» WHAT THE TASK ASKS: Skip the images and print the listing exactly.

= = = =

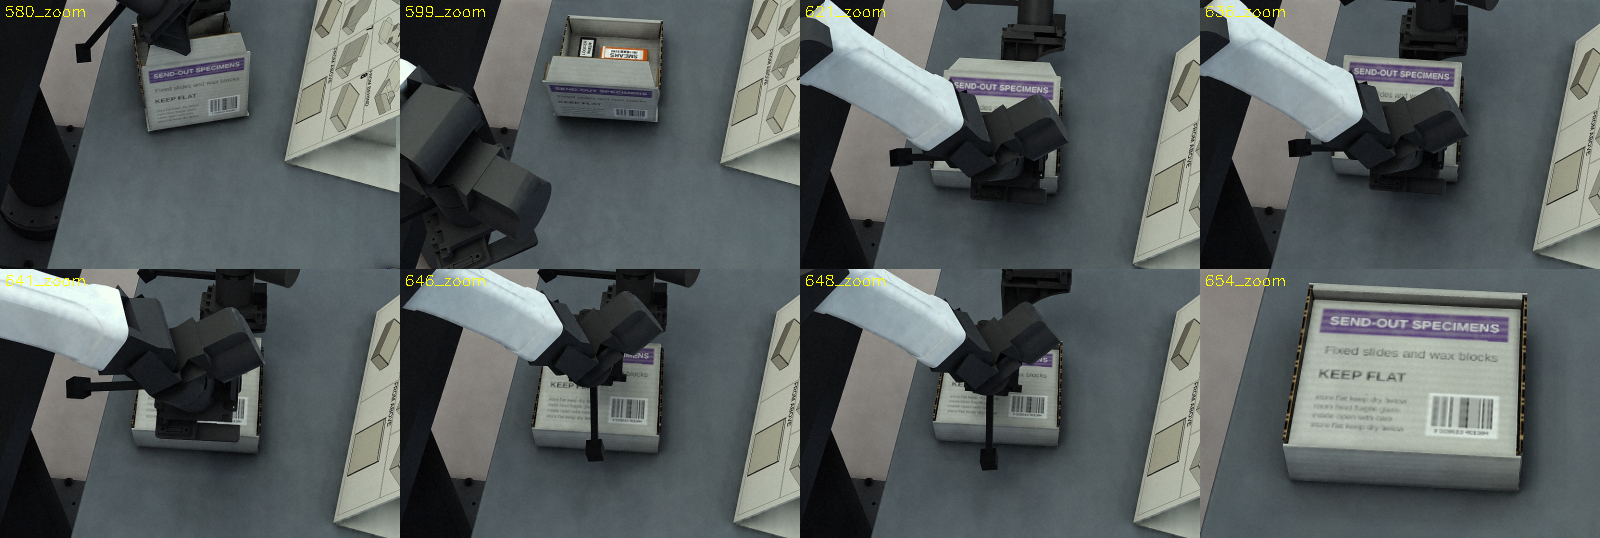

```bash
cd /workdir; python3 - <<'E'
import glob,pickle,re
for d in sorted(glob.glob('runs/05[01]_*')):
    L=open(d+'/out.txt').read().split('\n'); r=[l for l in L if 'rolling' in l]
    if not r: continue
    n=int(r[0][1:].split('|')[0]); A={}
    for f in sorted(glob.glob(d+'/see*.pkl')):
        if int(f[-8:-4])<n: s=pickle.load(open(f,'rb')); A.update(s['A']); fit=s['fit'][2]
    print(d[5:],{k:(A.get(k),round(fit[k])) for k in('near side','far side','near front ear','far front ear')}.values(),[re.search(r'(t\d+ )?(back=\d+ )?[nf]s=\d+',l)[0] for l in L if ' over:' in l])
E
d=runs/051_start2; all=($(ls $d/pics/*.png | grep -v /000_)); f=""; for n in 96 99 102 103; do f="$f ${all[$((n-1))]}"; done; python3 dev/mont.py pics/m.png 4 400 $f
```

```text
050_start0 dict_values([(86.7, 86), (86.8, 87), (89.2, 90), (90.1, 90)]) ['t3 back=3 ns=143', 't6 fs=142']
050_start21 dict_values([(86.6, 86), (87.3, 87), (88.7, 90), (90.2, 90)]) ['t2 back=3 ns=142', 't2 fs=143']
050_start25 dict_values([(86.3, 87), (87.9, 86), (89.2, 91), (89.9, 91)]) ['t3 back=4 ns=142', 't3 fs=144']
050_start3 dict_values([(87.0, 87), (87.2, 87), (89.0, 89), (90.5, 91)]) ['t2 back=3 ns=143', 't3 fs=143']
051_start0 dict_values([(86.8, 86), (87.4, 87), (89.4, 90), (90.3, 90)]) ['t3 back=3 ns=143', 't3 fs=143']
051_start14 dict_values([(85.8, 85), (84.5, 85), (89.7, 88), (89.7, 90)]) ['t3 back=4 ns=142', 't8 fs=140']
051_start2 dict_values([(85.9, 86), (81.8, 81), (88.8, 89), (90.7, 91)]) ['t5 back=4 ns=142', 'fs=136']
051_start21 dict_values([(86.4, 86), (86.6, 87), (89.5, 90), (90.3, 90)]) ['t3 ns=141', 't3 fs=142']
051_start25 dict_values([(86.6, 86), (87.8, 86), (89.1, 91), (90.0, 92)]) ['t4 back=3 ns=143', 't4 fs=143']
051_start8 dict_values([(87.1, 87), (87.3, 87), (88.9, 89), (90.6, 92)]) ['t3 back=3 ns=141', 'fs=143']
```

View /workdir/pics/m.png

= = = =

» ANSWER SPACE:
```bash
cd /workdir; python3 - <<'E'
import glob,pickle,re
for d in sorted(glob.glob('runs/05[01]_*')):
    L=open(d+'/out.txt').read().split('\n'); r=[l for l in L if 'rolling' in l]
    if not r: continue
    n=int(r[0][1:].split('|')[0]); A={}
    for f in sorted(glob.glob(d+'/see*.pkl')):
        if int(f[-8:-4])<n: s=pickle.load(open(f,'rb')); A.update(s['A']); fit=s['fit'][2]
    print(d[5:],{k:(A.get(k),round(fit[k])) for k in('near side','far side','near front ear','far front ear')}.values(),[re.search(r'(t\d+ )?(back=\d+ )?[nf]s=\d+',l)[0] for l in L if ' over:' in l])
E
d=runs/051_start2; all=($(ls $d/pics/*.png | grep -v /000_)); f=""; for n in 96 99 102 103; do f="$f ${all[$((n-1))]}"; done; python3 dev/mont.py pics/m.png 4 400 $f
```

```text
050_start0 dict_values([(86.7, 86), (86.8, 87), (89.2, 90), (90.1, 90)]) ['t3 back=3 ns=143', 't6 fs=142']
050_start21 dict_values([(86.6, 86), (87.3, 87), (88.7, 90), (90.2, 90)]) ['t2 back=3 ns=142', 't2 fs=143']
050_start25 dict_values([(86.3, 87), (87.9, 86), (89.2, 91), (89.9, 91)]) ['t3 back=4 ns=142', 't3 fs=144']
050_start3 dict_values([(87.0, 87), (87.2, 87), (89.0, 89), (90.5, 91)]) ['t2 back=3 ns=143', 't3 fs=143']
051_start0 dict_values([(86.8, 86), (87.4, 87), (89.4, 90), (90.3, 90)]) ['t3 back=3 ns=143', 't3 fs=143']
051_start14 dict_values([(85.8, 85), (84.5, 85), (89.7, 88), (89.7, 90)]) ['t3 back=4 ns=142', 't8 fs=140']
051_start2 dict_values([(85.9, 86), (81.8, 81), (88.8, 89), (90.7, 91)]) ['t5 back=4 ns=142', 'fs=136']
051_start21 dict_values([(86.4, 86), (86.6, 87), (89.5, 90), (90.3, 90)]) ['t3 ns=141', 't3 fs=142']
051_start25 dict_values([(86.6, 86), (87.8, 86), (89.1, 91), (90.0, 92)]) ['t4 back=3 ns=143', 't4 fs=143']
051_start8 dict_values([(87.1, 87), (87.3, 87), (88.9, 89), (90.6, 92)]) ['t3 back=3 ns=141', 'fs=143']
```

View /workdir/pics/m.png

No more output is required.